Avant même de les voir, on entend l’arrivée des créations de Sarah Bounab grâce aux cliquetis métalliques, tels des étincelles sonores, qui accompagnent les pas de celles qui les portent. Le cuir et le métal sont sa signature. Ces matières premières, difficiles à apprivoiser, donnent forme à ses créations empreintes d’une poésie singulière. Sa passion pour la mode remonte à son enfance, influencée par son grand-père, tailleur professionnel. « Il m’a transmis l’amour de son travail. Passionné depuis toujours, son travail a été toute sa vie. Il m’a appris à rêver, à dessiner, à rire. Durant l’été, je l’ai accompagné en Espagne où bricolage et jeux rythmaient nos journées, sans jamais m’ennuyer. Malgré son désir de se lancer dans une formation dans la mode, elle a commencé à étudier la philosophie et la psychologie, sous la pression de rejoindre un secteur offrant de meilleures opportunités. Mais c’est à la suite de son travail de diplôme, une collection pour Barbie, pour lequel elle a obtenu la meilleure note, qu’elle a eu le déclic et a décidé d’intégrer la HEAD à Genève, son école préférée. Elle est repartie avec un baccalauréat et une maîtrise.
Déterminé et accro au travail, le designer francophone déborde d’énergie. En 2020, sa dernière collection de master « All They Could See Was My Digital Queen » axée sur la cyberculture et les identités numériques, a remporté deux prix, le Master Firmenich ainsi que le HEAD x Who’s Next, à l’issue du défilé. école. De quoi lui donner l’élan nécessaire pour lancer sa marque éponyme. Lors de la dernière édition de Mode Suisse à Zurich en septembre, le rendez-vous incontournable de la mode en Suisse, les silhouettes de Sarah ont défilé pour la troisième fois. Une collection audacieuse saluée par le public confirme son talent. Elle confie : « jusqu’à présent, mes collections semblaient uniquement véhiculer des intentions. Là, tout est très clair, j’ai défini les grands axes de mon travail : me concentrer sur le vestiaire du soir en le modernisant et en le rendant plus technologique, tout en favorisant les matières recyclées. En observant de près ses créations, vous pourrez constater le travail minutieux derrière chaque pièce. Le cuir, chutes de maroquinerie, récupérées en Suisse et en France, est retravaillé et assemblé pièce par pièce pour créer du volume, tout comme les pièces en aluminium. Elle se décrit comme « folle de mécénat ».
L’IA comme assistant
Au-delà de sa maîtrise minutieuse de la matière, son processus créatif se démarque. Inspirée par la cyberculture, à partir d’une histoire ou d’une image aléatoire, elle exploite les bugs informatiques, sortes d’accidents qui vont l’aider à générer des designs.
Je discute de la collection, crée des associations d’idées, sors des mots-clés, réalise des visuels que je transforme en collage etc. C’est l’idée du cadavre exquis.

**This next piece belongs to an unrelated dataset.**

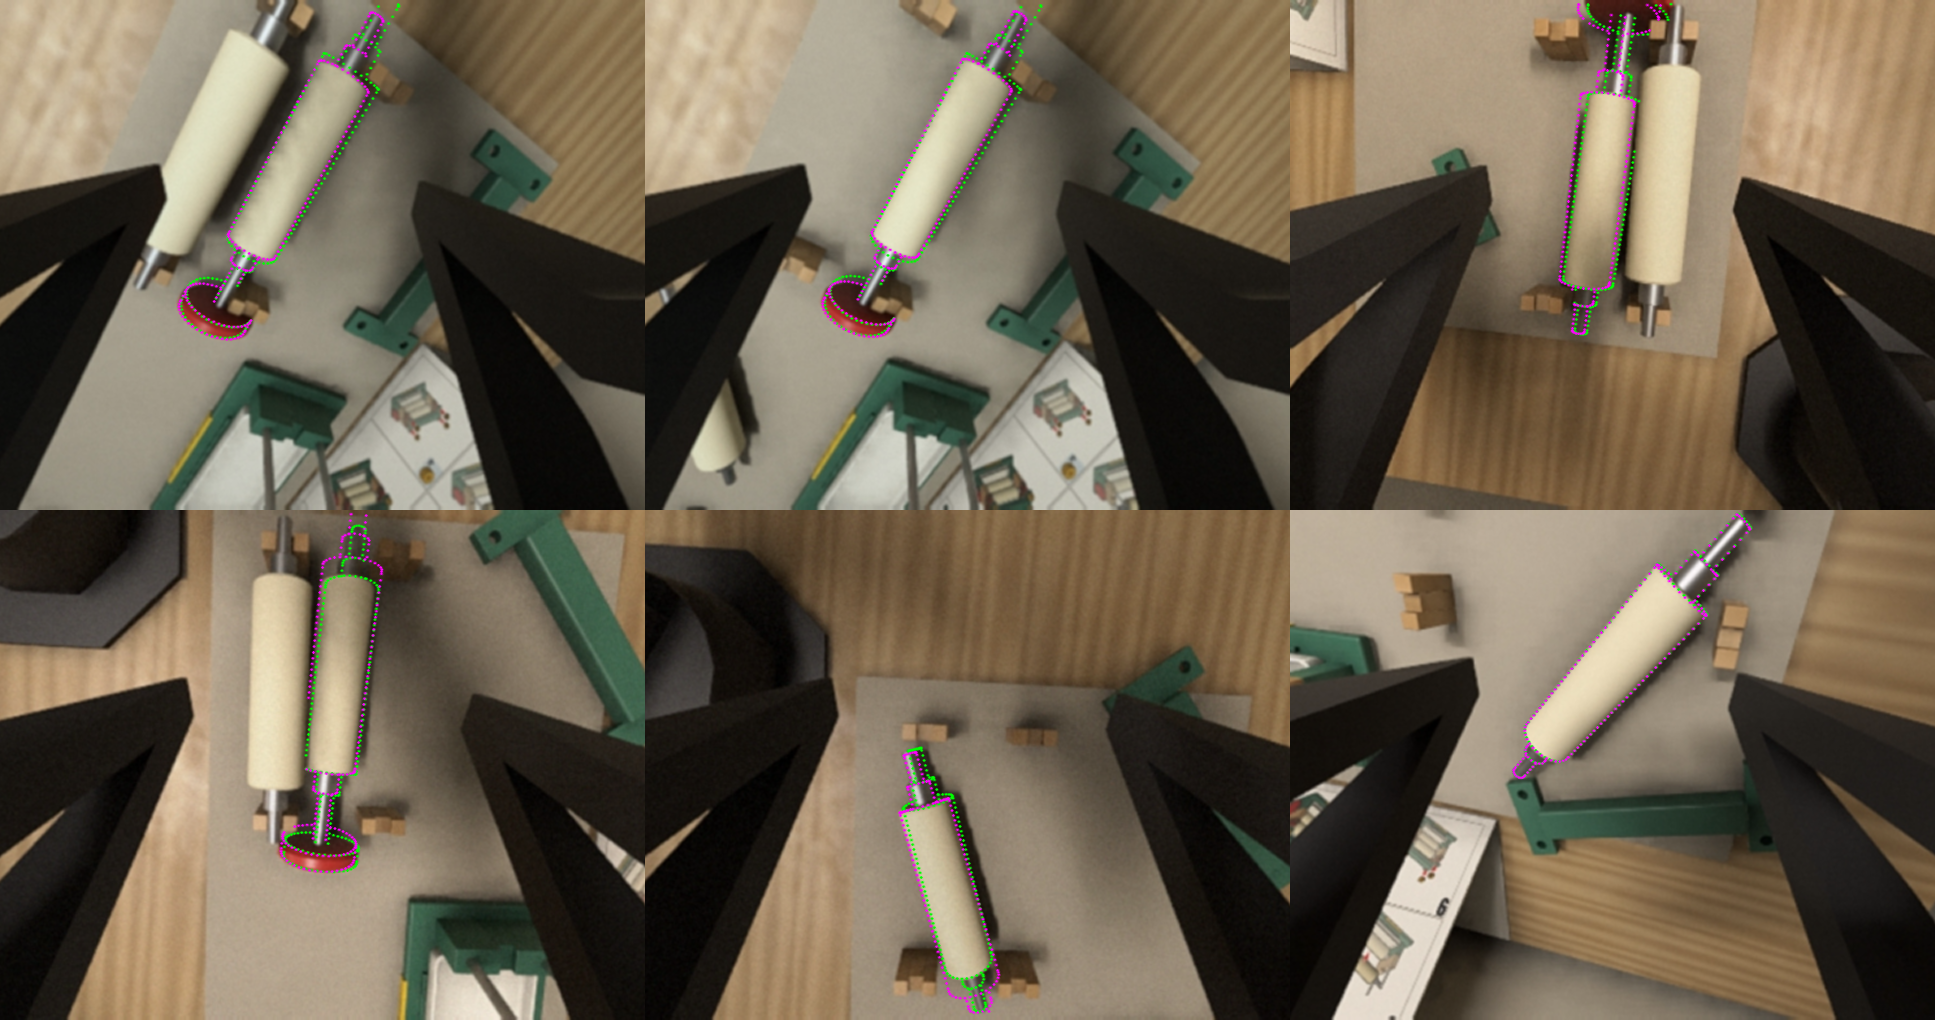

D’une certaine manière, c’est comme si je dialoguais avec moi-même. Ces avancées technologiques l’excitent, comme un fantasme devenu réalité. « L’intelligence artificielle, bien utilisée, soutient la création sans la remplacer. Cela peut même permettre de trouver des solutions, par exemple en simulant un vêtement en mouvement, et ainsi consacrer plus de temps à l’essentiel. Elle travaille également avec des programmeurs pour créer un algorithme dédié à sa marque.
Travailleur et ambitieux
Depuis son atelier, au sein d’une usine collaborative à Genève, Sarah concentre sa marque de vêtements et de bijoux, tout en travaillant sur plusieurs projets. Elle travaille occasionnellement comme styliste pour le magazine spécial Bilan Luxe, réalise le costume d’un moyen métrage et multiplie les mandats. Pour enrichir son e-shop, elle développe une gamme de prêt-à-porter, plus accessible et plus mainstream, car « on n’a pas forcément envie de porter du cuir tous les jours ». À la fin de l’année, elle lancera une ligne de vêtements au crochet et de pièces en aluminium ainsi que d’accessoires. Au printemps prochain, une collaboration solaire avec la marque Viu sera lancée. Sans oublier son parfum Sarah Bounab, élaboré avec les équipes Firmenich, dans le cadre de son prix, l’un de ses best-sellers. « Développer un parfum dès le départ était une opportunité, contrairement à d’autres marques qui ne réussissent qu’une fois implantées. »
A 34 ans, un emploi du temps chargé attend le créateur. « C’est le moment où je dois tout investir si je veux réussir. Mon objectif est de m’étendre à l’international et de vendre mes collections dans au moins 27 pays ! Un clin d’œil à mon grand-père qui a créé des systèmes de mécénat à travers le monde, notamment dans 26 pays. » C’est tout ce que nous lui souhaitons.